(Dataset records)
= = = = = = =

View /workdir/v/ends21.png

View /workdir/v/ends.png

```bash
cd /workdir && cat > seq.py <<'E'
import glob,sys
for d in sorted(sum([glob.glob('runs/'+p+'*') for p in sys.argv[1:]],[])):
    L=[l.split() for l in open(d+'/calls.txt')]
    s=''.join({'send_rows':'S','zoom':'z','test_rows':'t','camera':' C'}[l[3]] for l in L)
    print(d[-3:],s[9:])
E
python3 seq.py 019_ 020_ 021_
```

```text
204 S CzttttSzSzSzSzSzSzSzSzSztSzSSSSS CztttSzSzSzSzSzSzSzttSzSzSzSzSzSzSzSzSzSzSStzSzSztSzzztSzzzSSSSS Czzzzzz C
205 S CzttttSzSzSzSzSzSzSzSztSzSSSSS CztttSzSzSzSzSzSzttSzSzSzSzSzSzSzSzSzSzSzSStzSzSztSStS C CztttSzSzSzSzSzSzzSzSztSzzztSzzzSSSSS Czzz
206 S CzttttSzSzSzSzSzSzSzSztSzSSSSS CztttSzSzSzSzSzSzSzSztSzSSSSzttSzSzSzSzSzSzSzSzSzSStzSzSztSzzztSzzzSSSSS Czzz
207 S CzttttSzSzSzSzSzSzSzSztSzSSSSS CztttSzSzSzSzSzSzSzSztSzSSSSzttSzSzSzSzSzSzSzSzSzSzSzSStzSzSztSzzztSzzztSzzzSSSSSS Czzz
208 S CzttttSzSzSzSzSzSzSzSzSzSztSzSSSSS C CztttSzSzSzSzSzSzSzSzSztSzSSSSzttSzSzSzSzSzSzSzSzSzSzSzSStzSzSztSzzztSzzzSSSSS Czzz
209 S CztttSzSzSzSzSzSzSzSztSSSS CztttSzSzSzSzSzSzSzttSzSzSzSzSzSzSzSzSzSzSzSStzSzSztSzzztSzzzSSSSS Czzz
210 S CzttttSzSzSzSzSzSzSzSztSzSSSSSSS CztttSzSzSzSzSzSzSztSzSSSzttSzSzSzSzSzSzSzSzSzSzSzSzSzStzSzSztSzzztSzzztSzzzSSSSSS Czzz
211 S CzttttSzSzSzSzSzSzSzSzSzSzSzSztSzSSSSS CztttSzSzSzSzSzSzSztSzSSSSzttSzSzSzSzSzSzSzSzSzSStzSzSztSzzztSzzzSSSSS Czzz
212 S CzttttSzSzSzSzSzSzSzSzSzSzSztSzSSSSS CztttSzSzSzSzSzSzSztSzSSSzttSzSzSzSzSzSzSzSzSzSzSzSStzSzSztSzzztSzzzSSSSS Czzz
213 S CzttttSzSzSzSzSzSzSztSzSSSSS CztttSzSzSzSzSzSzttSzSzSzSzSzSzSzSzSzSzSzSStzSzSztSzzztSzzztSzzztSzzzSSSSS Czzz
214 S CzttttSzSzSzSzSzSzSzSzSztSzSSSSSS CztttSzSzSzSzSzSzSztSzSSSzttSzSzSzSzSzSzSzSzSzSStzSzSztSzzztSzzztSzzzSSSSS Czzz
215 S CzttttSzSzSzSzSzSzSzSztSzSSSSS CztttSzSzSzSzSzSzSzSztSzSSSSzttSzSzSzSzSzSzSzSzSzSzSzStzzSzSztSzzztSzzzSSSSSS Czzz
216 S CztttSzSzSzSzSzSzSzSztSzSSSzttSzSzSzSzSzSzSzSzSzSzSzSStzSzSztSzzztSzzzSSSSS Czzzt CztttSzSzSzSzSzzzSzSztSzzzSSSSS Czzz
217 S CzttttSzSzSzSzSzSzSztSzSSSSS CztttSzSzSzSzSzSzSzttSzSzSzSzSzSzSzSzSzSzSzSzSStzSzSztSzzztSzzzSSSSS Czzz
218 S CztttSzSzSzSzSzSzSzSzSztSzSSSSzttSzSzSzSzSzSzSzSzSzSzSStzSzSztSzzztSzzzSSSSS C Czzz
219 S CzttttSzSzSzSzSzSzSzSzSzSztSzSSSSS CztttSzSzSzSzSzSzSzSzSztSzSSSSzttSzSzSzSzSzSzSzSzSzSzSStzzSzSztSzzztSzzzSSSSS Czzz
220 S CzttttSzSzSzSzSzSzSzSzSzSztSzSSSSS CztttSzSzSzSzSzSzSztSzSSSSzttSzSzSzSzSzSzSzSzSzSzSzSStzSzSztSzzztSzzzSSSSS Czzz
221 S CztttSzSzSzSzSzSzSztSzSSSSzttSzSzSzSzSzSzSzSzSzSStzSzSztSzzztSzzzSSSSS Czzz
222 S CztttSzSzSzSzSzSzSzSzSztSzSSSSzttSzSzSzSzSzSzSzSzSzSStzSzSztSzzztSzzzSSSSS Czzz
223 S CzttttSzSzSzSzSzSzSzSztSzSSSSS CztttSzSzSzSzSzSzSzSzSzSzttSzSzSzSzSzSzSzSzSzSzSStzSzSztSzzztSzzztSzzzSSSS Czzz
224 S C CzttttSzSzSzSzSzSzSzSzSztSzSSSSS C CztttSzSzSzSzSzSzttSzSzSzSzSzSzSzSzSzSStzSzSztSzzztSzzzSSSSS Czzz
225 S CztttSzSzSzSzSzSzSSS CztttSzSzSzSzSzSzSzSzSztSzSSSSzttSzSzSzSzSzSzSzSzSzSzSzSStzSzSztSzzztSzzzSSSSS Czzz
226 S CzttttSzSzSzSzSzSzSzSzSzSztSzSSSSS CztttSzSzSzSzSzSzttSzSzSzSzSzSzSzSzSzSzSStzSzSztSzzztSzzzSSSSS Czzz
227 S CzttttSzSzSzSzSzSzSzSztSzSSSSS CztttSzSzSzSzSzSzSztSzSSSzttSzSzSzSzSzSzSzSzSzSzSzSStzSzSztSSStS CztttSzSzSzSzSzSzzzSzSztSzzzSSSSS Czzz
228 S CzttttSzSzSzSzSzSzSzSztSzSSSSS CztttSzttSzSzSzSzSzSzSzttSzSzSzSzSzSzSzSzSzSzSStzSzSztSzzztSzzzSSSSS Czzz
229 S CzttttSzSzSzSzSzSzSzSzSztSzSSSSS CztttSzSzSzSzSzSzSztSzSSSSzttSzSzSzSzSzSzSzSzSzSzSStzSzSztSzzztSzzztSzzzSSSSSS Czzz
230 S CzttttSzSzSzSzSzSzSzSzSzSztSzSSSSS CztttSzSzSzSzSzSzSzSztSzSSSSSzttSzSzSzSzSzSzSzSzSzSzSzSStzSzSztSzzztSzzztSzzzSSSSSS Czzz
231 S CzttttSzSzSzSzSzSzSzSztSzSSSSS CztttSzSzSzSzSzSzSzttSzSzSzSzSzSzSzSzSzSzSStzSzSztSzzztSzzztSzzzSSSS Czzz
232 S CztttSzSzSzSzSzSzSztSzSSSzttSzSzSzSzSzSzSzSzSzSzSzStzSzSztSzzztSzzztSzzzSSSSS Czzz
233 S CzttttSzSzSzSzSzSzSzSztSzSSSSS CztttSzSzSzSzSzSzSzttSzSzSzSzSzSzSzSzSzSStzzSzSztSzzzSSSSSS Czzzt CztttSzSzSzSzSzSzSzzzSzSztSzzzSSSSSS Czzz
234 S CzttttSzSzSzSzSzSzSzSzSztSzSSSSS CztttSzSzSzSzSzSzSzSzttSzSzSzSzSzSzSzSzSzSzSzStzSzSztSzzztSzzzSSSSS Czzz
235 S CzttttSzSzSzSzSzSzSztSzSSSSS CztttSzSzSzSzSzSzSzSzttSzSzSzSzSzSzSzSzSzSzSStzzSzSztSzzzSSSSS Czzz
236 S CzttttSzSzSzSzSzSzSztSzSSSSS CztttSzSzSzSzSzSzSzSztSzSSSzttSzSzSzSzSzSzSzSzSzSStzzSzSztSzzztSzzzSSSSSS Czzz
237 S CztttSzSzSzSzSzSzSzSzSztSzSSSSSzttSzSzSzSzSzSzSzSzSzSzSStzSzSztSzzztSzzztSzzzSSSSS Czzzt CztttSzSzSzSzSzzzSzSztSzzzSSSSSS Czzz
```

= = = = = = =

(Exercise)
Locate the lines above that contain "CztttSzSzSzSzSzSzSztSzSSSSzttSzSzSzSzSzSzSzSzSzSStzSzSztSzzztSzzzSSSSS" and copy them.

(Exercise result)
211 S CzttttSzSzSzSzSzSzSzSzSzSzSzSztSzSSSSS CztttSzSzSzSzSzSzSztSzSSSSzttSzSzSzSzSzSzSzSzSzSStzSzSztSzzztSzzzSSSSS Czzz
221 S CztttSzSzSzSzSzSzSztSzSSSSzttSzSzSzSzSzSzSzSzSzSStzSzSztSzzztSzzzSSSSS Czzz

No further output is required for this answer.